Ten years ago, Dammam, the capital of the Easter Province was a separate city, but so close to Khobar and Dhahran that it took only a few minutes to travel from one city to another.

The development which took place in the Kingdom linked the three cities into what was almost a single city, known as Dammam Area and run by a single municipal administration. The three cities, whose total area is 718 square kilometers, also have local administrations. Each city has its own special characteristics and role in giving the area its present shape, and the dozens of development projects carried out in the area have also played a part.

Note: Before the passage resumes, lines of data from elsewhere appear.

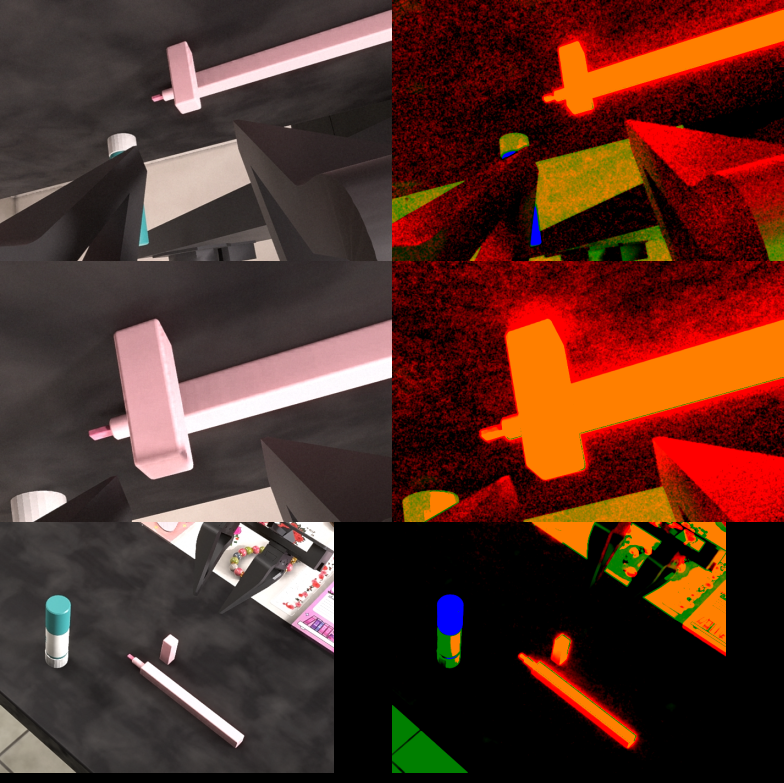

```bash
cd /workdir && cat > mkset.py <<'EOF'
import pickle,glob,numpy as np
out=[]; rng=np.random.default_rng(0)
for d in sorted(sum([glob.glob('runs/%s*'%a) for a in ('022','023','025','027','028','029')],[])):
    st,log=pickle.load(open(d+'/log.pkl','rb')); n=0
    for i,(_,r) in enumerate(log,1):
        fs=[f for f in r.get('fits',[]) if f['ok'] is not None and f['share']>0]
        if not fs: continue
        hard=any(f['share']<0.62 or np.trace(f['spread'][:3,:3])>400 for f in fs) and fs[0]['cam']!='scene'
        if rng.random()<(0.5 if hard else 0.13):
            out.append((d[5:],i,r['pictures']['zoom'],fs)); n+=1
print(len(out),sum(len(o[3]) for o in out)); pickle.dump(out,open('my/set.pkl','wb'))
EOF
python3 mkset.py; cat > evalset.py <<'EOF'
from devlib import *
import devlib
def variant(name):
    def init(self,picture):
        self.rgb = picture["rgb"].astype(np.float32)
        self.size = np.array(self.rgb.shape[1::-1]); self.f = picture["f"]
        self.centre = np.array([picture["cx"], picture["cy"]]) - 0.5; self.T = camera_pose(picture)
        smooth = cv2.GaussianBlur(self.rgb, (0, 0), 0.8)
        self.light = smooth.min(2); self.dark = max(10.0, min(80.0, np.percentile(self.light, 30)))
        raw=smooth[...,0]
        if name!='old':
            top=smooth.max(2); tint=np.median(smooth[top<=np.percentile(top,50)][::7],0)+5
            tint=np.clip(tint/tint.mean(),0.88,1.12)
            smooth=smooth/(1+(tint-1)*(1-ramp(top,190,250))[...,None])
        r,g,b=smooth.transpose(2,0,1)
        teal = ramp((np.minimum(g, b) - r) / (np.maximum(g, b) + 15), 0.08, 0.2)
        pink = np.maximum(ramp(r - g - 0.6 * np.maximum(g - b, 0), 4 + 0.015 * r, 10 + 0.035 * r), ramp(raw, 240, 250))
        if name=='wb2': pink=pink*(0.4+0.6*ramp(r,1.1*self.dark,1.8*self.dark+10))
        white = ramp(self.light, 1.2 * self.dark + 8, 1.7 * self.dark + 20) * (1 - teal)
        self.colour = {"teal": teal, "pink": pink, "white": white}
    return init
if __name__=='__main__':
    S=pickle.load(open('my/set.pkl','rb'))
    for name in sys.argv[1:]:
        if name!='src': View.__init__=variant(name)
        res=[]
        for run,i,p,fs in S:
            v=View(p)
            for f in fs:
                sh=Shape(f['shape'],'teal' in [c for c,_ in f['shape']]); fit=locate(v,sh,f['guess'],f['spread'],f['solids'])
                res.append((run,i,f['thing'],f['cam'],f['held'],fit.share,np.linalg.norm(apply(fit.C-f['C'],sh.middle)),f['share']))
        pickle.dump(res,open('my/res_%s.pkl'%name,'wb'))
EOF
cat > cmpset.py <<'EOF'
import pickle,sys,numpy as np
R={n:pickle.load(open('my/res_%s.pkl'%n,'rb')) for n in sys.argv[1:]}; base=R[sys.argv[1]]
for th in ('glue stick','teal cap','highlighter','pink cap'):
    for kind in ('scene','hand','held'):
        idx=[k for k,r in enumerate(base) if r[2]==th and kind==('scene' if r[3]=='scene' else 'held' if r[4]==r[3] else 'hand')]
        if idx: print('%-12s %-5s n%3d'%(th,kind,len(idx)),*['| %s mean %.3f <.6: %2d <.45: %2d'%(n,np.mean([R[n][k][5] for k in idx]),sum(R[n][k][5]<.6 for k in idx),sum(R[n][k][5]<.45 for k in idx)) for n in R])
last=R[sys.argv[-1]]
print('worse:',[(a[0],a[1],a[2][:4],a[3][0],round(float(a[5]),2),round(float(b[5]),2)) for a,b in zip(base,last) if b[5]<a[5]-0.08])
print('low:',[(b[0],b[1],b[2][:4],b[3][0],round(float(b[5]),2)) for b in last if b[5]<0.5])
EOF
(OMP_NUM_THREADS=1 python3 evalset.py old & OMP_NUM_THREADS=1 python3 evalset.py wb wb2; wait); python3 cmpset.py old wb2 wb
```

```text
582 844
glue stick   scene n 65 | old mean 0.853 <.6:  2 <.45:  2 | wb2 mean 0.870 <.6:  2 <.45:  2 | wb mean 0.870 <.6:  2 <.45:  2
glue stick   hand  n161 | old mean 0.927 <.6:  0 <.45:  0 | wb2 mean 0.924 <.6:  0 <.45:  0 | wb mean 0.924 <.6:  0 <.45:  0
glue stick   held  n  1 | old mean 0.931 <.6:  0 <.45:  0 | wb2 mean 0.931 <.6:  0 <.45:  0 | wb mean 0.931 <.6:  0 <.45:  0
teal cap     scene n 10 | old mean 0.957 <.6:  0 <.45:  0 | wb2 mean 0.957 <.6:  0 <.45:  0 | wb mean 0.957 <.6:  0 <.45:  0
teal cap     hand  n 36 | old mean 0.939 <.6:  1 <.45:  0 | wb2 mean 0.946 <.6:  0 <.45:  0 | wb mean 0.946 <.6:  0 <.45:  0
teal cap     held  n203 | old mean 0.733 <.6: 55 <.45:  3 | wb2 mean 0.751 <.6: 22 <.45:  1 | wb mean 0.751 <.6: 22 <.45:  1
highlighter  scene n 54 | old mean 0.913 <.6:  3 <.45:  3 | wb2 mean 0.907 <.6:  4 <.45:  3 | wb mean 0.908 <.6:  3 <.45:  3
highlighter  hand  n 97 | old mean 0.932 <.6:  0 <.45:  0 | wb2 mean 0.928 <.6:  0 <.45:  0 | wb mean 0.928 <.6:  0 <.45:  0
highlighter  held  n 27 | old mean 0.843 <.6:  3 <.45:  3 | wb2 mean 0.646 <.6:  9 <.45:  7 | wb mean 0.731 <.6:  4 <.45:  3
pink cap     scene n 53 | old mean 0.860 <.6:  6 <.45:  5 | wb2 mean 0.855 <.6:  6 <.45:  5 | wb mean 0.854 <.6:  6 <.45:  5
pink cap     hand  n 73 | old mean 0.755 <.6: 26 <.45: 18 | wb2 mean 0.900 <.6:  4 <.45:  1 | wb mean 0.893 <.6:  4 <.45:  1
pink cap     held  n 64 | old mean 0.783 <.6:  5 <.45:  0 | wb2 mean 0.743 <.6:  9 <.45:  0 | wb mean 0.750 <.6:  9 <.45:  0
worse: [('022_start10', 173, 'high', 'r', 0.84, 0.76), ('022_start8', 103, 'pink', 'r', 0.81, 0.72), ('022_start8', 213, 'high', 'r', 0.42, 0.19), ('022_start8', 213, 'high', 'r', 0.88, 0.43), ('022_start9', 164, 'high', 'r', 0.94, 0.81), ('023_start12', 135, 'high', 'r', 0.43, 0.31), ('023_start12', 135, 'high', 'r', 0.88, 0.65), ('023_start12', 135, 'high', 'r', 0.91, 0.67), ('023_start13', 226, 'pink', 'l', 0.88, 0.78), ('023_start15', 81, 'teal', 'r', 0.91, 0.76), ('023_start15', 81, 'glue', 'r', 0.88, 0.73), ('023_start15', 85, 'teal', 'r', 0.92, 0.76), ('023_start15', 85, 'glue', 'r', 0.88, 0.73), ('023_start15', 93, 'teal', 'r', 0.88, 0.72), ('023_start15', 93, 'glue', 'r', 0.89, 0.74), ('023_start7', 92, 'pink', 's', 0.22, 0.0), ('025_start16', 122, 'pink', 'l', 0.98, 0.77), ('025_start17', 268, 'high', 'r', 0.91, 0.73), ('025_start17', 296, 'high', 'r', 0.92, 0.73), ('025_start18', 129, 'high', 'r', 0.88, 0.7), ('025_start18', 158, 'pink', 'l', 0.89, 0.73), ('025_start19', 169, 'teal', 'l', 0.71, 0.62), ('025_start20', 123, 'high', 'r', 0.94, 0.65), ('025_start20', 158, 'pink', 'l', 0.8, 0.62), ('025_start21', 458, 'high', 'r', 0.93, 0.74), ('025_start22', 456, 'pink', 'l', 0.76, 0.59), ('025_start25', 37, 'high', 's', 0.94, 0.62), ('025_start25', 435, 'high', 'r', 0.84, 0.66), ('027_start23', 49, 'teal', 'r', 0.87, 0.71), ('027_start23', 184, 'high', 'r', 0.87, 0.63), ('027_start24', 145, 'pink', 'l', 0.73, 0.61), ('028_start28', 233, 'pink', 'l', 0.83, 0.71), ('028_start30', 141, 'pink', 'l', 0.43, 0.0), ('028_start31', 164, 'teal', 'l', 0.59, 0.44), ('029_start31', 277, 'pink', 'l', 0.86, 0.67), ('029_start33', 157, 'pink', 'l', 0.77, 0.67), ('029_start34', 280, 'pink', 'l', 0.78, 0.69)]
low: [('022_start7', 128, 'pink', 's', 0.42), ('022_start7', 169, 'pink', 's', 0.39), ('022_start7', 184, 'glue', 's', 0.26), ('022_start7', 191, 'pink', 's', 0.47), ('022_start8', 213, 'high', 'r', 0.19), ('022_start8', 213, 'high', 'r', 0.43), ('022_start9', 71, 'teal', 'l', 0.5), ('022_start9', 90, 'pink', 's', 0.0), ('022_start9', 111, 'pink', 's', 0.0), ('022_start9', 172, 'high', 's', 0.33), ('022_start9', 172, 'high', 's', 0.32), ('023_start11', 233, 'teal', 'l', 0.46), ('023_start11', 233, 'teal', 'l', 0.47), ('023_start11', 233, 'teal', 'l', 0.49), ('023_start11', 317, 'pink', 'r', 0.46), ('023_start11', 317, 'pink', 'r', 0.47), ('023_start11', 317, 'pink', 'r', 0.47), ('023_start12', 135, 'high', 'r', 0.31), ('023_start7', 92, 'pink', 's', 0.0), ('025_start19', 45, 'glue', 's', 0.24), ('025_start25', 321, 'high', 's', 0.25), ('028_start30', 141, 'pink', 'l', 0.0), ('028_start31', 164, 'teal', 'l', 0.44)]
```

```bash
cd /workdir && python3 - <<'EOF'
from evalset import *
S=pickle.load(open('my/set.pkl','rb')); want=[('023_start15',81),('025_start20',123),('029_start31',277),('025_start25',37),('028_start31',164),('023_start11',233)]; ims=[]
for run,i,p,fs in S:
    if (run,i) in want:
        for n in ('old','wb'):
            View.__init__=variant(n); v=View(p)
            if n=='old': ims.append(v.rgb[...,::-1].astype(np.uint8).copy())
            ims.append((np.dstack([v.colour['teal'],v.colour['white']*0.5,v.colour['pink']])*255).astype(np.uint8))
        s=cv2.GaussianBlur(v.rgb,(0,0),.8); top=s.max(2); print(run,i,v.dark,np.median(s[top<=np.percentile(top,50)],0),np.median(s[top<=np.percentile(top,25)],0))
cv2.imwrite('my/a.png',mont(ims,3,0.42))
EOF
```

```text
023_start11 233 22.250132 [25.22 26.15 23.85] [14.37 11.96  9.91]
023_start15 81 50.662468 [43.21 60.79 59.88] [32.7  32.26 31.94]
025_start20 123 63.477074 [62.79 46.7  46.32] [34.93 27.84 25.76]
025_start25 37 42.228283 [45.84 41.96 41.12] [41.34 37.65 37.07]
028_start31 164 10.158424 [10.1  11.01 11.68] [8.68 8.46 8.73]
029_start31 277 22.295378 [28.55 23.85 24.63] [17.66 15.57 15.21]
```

Located in the Kingdom’s Eastern province, Dammam Area is surrounded by the Arabian Gulf to the north, east and south and extends westward to the Dahnaa desert.

Climate

Dammam Area’s average annual temperature is 25℃. The climate is generally hot in a summer and moderate in other seasons of the year. Gentle winds blowing from the Gulf help to improve the climate, and the area’s location near the Gulf and on its coasts narrows the difference between night and daytime temperatures.

Important Landmarks

 

King Fahad Bridge

It is a twenty-five kilometers bridge which connects between Saudi Arabia and Bahrain. This bridge has 3 lanes in each direction. From the Saudi side, the bridge starts from Al-Aziziyah south to Khobar, and runs for 25km over Gulf water to end at Al-Jisr area near Manama, the capital of Bahrain. King Fahad Bridge is the longest in the Middle East and the second in the world, its 66,000m² man-made island, contains the buildings of King Fahad Bridge General Cooperation, two mosques, and two restaurants. The bridge has a noticeable economical value with positive reflection on commercial and tourist activities in both Saudi Arabia and Bahrain.

 

Saudi Aramco

Aramco Logo

Saudi Aramco is an international petroleum company with the world's largest oil reserves - over one quarter of the global total. The roots of Saudi Aramco go back nearly seven decades. In 1933, shortly after Saudi Arabia was unified, the Government granted a concession to Standard Oil of California who recognized the potential of oil as a valuable export commodity and a source of revenue to begin building our nation. Standard Oil of California, the parent company of Chevron, was joined later by several other major oil companies and the venture became known as Aramco - the Arabian American Oil Company. In 1938, after five long years of exploration, oil was discovered in commercial volume when a well named Dammam Number 7, near today's headquarters in Dhahran, began to flow -- and ushered in a new era for Saudi Arabia. Things moved quickly, and in 1939 King 'Abd al-'Aziz visited Ras Tanura to inaugurate the first shipload of Saudi crude oil ever exported. The young Kingdom was now officially launched into the international petroleum industry.